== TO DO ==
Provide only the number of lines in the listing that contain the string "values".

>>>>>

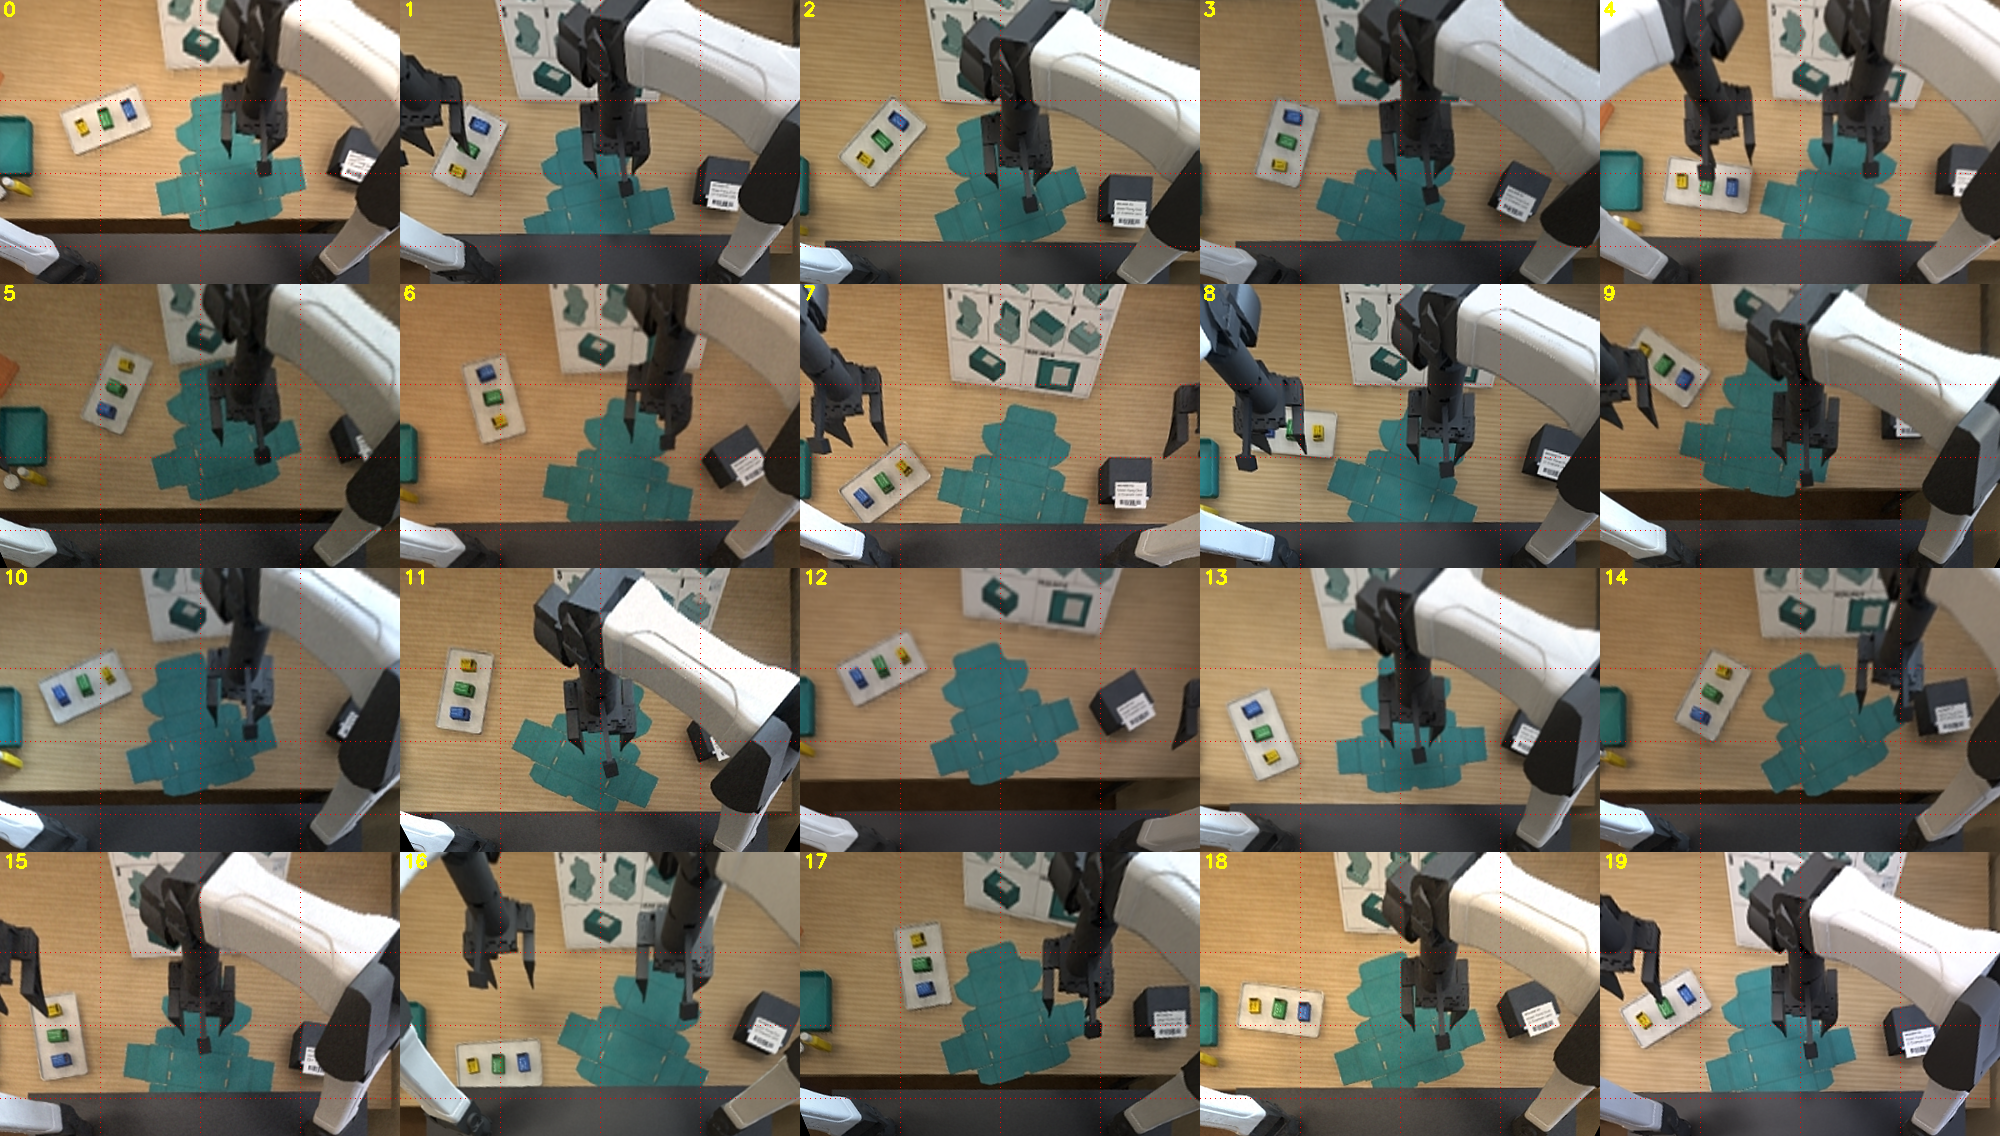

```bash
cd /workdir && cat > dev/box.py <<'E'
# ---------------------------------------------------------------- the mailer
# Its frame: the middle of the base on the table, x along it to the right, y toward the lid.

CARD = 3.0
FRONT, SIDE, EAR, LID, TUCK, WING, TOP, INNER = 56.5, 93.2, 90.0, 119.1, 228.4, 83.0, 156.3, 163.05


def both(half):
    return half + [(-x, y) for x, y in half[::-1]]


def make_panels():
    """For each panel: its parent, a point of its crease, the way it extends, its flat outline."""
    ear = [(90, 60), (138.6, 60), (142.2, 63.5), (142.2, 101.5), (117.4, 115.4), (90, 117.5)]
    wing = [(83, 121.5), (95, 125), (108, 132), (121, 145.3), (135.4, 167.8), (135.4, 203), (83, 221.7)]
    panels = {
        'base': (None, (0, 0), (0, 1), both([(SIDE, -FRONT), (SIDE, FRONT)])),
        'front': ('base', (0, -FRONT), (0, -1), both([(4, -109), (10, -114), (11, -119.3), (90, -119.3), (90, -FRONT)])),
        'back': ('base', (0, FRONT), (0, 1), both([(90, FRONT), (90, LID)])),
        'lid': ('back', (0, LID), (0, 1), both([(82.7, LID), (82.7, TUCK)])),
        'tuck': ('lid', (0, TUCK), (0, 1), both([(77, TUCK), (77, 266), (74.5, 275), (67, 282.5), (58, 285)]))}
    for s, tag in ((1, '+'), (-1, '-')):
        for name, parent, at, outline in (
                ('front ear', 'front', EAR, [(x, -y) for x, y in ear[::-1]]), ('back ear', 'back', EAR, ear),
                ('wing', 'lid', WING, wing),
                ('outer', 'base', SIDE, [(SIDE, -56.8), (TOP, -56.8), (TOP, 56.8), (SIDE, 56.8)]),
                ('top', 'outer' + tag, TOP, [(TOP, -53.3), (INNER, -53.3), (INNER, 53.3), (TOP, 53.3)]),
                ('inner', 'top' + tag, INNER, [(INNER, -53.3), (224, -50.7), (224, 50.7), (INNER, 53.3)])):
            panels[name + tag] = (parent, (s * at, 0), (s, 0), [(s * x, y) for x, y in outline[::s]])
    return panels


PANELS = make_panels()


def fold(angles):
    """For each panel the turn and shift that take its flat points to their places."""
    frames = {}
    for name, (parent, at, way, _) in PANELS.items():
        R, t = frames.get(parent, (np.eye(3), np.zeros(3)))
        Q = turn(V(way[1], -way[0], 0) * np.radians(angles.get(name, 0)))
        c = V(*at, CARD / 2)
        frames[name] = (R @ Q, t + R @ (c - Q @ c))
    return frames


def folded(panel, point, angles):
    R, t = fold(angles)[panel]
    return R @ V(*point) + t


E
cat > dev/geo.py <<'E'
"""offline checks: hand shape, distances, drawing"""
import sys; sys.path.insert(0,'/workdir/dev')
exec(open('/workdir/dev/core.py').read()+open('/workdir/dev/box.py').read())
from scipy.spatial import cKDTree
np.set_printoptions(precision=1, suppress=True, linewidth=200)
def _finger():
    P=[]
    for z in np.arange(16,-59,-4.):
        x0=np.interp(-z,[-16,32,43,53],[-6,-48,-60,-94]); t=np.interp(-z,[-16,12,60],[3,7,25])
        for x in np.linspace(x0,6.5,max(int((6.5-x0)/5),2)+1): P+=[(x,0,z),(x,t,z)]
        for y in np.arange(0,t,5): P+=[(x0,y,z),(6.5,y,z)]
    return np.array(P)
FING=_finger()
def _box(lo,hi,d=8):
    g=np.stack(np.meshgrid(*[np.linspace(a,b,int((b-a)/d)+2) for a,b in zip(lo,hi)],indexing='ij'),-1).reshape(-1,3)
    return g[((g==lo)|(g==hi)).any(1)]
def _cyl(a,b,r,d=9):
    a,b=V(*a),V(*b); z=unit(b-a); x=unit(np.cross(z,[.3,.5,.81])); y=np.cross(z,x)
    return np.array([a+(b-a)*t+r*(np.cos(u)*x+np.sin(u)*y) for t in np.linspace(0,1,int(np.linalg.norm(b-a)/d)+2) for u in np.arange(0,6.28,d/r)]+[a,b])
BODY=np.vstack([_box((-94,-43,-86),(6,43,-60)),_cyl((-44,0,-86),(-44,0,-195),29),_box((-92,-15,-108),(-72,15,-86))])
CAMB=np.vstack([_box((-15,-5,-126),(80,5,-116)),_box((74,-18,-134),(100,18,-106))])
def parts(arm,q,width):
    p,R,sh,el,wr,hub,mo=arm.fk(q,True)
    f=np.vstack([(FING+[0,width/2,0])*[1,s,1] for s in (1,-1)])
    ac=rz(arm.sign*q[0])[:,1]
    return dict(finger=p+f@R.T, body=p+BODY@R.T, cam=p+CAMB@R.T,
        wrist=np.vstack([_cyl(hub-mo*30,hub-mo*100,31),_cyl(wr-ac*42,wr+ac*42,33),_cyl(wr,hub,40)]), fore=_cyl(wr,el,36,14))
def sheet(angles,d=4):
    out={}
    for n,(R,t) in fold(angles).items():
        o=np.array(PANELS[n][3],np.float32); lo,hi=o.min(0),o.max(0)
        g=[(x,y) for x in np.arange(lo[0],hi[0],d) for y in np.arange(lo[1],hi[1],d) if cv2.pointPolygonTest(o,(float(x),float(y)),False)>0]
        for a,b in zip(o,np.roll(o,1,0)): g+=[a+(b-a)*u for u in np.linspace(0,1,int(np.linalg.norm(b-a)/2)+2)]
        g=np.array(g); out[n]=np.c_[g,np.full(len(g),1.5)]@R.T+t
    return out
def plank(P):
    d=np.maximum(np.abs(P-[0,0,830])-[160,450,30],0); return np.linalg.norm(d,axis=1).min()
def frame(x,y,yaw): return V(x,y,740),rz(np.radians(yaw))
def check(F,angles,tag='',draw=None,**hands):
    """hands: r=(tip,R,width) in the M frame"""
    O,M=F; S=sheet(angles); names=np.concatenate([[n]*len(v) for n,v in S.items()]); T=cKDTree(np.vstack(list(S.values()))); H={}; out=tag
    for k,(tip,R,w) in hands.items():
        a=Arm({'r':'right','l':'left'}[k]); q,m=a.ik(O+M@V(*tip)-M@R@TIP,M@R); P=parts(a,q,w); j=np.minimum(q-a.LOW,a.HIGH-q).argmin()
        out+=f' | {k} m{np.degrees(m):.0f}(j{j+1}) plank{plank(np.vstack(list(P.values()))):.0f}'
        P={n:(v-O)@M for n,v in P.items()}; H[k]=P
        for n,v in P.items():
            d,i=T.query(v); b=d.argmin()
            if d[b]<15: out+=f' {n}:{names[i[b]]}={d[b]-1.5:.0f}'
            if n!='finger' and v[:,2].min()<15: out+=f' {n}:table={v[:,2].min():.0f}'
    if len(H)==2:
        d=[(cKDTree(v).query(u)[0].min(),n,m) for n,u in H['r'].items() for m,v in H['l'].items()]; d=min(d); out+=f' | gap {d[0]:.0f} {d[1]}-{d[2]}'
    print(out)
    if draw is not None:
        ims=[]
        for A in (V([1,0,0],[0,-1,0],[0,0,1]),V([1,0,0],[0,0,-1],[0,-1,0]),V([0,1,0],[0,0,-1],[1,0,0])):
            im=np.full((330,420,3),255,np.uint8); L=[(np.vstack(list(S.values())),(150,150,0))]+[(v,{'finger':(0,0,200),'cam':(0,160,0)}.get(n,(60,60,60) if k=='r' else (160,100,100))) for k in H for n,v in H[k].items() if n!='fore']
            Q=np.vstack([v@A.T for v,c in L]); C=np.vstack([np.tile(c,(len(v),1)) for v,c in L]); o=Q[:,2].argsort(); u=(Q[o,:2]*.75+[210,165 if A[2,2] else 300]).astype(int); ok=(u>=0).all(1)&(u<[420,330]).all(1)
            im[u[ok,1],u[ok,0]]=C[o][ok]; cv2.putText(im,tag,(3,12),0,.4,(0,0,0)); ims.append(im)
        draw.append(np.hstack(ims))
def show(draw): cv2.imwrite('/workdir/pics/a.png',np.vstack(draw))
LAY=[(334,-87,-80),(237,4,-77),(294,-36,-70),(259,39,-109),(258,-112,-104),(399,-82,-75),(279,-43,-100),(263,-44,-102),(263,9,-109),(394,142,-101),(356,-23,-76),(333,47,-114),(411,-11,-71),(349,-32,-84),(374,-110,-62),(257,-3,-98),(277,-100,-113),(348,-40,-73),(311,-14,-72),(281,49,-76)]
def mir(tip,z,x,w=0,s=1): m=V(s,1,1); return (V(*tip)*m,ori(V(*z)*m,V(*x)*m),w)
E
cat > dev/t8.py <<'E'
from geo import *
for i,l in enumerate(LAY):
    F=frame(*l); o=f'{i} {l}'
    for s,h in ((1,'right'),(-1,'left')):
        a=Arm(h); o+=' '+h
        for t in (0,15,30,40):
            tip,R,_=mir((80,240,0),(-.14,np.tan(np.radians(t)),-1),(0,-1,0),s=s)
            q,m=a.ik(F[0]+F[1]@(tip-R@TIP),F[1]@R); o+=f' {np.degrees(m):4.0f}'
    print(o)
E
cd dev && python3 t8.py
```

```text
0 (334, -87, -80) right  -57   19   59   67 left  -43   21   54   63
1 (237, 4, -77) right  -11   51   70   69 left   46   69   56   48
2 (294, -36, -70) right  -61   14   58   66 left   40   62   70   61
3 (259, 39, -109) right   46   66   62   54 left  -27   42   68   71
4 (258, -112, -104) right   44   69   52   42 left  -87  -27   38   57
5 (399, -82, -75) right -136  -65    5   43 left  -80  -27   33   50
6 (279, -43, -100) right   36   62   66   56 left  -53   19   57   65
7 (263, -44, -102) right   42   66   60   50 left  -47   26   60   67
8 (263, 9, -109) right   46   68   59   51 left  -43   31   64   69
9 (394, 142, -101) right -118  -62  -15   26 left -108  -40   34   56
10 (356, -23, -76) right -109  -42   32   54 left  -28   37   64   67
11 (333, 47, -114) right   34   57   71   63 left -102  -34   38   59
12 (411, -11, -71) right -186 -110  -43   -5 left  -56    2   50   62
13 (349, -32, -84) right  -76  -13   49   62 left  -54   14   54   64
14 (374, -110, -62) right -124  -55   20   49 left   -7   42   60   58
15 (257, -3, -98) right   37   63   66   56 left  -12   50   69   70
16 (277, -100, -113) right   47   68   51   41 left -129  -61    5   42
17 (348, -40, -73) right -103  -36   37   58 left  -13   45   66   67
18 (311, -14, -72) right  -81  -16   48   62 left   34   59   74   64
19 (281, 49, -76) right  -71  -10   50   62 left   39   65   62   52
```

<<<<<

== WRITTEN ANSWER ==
3